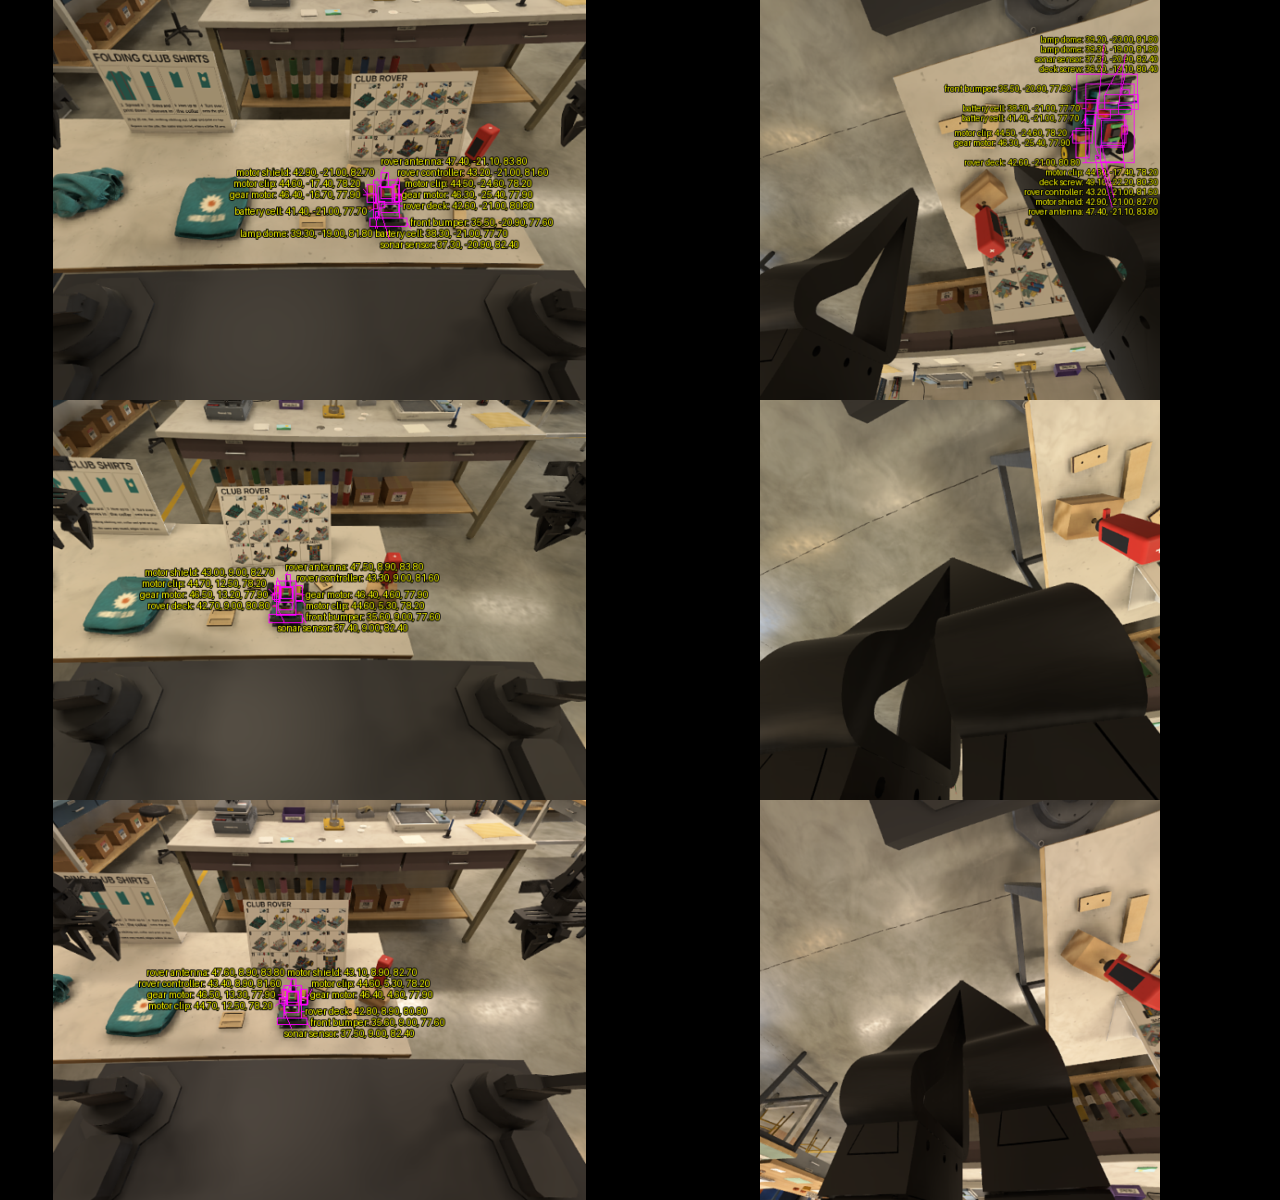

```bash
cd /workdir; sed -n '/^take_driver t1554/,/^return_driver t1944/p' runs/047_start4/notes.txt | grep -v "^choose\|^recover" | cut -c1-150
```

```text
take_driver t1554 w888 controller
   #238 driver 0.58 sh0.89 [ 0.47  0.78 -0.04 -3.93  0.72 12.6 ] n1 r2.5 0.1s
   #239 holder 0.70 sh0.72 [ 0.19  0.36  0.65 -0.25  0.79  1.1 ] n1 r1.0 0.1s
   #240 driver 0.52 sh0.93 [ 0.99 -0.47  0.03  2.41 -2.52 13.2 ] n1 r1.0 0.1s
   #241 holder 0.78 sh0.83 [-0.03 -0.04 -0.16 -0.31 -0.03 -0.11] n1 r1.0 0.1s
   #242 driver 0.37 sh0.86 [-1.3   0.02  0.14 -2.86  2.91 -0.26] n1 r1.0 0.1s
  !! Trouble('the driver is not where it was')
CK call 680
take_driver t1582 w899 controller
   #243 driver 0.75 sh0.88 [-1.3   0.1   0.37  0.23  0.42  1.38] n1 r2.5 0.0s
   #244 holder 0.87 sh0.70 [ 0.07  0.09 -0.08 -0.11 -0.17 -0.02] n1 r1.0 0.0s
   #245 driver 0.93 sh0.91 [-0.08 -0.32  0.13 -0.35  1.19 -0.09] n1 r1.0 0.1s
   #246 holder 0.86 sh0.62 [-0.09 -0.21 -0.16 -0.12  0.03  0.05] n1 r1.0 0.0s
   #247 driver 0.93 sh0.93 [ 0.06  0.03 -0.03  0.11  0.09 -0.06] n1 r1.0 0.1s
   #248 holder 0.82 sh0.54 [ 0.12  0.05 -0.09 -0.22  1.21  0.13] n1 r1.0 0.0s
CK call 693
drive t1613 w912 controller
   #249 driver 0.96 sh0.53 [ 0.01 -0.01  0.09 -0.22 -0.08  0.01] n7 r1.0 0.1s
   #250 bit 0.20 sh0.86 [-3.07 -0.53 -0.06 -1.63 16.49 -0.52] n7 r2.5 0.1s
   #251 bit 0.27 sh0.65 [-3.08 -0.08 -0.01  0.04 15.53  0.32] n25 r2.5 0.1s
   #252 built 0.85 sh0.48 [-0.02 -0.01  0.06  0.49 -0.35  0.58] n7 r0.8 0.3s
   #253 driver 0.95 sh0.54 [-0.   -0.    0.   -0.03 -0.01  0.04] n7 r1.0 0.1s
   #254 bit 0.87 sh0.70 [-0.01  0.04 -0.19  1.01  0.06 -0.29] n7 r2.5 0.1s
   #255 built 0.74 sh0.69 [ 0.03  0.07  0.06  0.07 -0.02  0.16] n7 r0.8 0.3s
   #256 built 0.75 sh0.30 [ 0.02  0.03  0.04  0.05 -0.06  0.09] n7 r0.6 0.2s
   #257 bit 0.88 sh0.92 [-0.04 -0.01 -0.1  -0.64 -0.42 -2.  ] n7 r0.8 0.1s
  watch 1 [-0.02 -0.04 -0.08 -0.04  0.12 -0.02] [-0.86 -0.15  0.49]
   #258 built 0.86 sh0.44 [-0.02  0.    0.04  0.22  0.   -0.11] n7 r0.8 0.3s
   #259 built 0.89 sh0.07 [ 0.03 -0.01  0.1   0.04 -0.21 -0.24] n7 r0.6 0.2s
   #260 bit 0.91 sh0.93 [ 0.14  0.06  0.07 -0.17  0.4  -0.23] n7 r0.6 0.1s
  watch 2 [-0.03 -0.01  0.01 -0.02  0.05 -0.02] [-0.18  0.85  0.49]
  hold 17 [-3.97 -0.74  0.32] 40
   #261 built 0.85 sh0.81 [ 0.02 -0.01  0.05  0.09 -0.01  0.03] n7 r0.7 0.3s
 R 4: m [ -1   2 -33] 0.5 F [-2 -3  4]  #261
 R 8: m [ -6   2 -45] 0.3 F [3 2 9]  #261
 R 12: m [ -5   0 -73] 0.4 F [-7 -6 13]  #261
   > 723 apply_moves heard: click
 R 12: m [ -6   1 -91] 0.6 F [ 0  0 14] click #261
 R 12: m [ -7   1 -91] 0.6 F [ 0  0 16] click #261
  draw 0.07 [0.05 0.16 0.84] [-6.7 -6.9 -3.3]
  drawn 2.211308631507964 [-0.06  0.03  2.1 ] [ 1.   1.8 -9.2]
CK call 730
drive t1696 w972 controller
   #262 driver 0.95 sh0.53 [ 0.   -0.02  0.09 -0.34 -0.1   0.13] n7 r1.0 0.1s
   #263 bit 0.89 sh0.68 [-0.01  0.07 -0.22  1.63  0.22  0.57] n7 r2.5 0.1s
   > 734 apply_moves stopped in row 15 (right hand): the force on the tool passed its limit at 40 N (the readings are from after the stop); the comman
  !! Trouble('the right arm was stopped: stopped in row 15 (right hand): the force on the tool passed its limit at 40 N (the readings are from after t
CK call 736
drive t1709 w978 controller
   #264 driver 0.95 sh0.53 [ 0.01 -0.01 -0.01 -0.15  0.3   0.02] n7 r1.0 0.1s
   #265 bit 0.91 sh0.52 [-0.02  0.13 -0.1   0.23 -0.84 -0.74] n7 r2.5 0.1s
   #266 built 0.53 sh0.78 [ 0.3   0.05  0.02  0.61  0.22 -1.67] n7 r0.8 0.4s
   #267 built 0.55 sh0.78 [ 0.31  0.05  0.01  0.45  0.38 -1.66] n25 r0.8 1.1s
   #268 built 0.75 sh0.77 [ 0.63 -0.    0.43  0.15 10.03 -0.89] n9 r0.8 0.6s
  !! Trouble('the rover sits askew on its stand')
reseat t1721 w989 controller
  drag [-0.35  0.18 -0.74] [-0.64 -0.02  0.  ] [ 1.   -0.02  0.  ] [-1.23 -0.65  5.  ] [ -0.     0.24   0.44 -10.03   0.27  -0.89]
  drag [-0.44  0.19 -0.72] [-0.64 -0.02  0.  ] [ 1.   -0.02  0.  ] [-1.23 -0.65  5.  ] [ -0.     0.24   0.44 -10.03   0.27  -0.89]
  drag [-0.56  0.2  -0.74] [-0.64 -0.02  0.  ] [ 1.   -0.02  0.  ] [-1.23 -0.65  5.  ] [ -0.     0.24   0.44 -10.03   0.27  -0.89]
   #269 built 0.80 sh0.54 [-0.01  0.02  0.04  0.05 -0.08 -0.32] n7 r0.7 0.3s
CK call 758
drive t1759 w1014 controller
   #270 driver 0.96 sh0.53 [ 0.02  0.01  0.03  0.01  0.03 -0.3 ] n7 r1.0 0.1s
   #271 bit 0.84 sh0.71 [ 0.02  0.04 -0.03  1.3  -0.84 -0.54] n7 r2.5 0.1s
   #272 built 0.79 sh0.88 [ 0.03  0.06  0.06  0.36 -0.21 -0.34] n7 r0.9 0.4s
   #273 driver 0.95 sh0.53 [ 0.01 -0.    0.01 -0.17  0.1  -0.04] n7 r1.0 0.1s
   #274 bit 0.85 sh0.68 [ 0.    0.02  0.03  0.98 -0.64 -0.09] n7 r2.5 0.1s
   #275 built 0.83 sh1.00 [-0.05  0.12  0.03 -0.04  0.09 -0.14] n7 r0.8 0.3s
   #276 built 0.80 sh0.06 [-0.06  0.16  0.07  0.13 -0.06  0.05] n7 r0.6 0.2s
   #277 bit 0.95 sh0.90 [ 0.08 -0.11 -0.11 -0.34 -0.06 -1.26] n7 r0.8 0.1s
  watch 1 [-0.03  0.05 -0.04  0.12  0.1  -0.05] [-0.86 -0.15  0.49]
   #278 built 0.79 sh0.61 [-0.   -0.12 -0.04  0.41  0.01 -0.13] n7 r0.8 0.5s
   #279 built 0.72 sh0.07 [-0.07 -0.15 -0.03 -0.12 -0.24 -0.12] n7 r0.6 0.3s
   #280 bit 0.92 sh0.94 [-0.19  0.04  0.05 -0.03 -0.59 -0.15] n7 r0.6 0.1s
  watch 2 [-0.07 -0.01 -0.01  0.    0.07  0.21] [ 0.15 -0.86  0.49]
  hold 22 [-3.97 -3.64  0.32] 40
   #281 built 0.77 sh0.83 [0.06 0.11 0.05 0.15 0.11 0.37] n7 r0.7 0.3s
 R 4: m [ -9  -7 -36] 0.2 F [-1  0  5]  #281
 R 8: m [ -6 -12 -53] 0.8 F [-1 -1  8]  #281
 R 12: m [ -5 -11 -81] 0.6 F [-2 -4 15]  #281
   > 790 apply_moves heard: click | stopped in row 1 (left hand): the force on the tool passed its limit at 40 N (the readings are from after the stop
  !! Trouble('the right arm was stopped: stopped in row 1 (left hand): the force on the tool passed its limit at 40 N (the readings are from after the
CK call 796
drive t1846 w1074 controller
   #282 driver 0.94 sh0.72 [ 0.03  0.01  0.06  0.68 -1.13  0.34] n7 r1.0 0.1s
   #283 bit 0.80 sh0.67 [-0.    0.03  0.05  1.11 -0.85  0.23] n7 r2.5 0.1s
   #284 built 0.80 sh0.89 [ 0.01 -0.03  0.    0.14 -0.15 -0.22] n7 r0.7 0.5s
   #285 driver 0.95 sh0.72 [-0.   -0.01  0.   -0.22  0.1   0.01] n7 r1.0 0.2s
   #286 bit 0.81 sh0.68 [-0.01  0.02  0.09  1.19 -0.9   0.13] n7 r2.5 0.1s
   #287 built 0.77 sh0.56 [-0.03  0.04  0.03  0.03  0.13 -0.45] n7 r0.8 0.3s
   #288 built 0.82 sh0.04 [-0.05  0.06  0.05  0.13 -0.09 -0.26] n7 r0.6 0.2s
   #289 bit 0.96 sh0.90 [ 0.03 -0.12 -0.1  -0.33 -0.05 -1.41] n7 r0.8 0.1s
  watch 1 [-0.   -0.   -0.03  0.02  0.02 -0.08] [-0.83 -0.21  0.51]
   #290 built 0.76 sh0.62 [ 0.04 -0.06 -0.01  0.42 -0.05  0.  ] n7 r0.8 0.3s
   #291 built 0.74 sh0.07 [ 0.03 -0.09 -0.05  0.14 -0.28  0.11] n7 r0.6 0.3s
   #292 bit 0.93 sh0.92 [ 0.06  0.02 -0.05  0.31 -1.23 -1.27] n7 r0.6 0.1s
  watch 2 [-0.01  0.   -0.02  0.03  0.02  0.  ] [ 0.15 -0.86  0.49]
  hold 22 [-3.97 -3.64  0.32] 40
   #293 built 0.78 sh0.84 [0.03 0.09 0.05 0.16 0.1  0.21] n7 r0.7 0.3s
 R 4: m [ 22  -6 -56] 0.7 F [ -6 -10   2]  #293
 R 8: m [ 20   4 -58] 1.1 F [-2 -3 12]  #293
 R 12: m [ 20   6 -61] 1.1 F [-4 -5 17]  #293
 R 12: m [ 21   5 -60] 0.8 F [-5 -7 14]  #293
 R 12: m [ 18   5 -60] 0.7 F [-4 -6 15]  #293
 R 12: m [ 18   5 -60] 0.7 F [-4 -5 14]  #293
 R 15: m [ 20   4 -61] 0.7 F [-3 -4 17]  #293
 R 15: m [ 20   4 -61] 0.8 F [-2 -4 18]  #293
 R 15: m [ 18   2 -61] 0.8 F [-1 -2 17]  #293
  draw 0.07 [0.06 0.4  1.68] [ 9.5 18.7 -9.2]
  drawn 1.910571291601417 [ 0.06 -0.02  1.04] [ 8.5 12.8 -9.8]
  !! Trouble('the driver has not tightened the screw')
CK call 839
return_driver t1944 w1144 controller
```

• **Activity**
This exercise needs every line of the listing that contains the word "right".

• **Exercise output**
   > 734 apply_moves stopped in row 15 (right hand): the force on the tool passed its limit at 40 N (the readings are from after the stop); the comman
  !! Trouble('the right arm was stopped: stopped in row 15 (right hand): the force on the tool passed its limit at 40 N (the readings are from after t
  !! Trouble('the right arm was stopped: stopped in row 1 (left hand): the force on the tool passed its limit at 40 N (the readings are from after the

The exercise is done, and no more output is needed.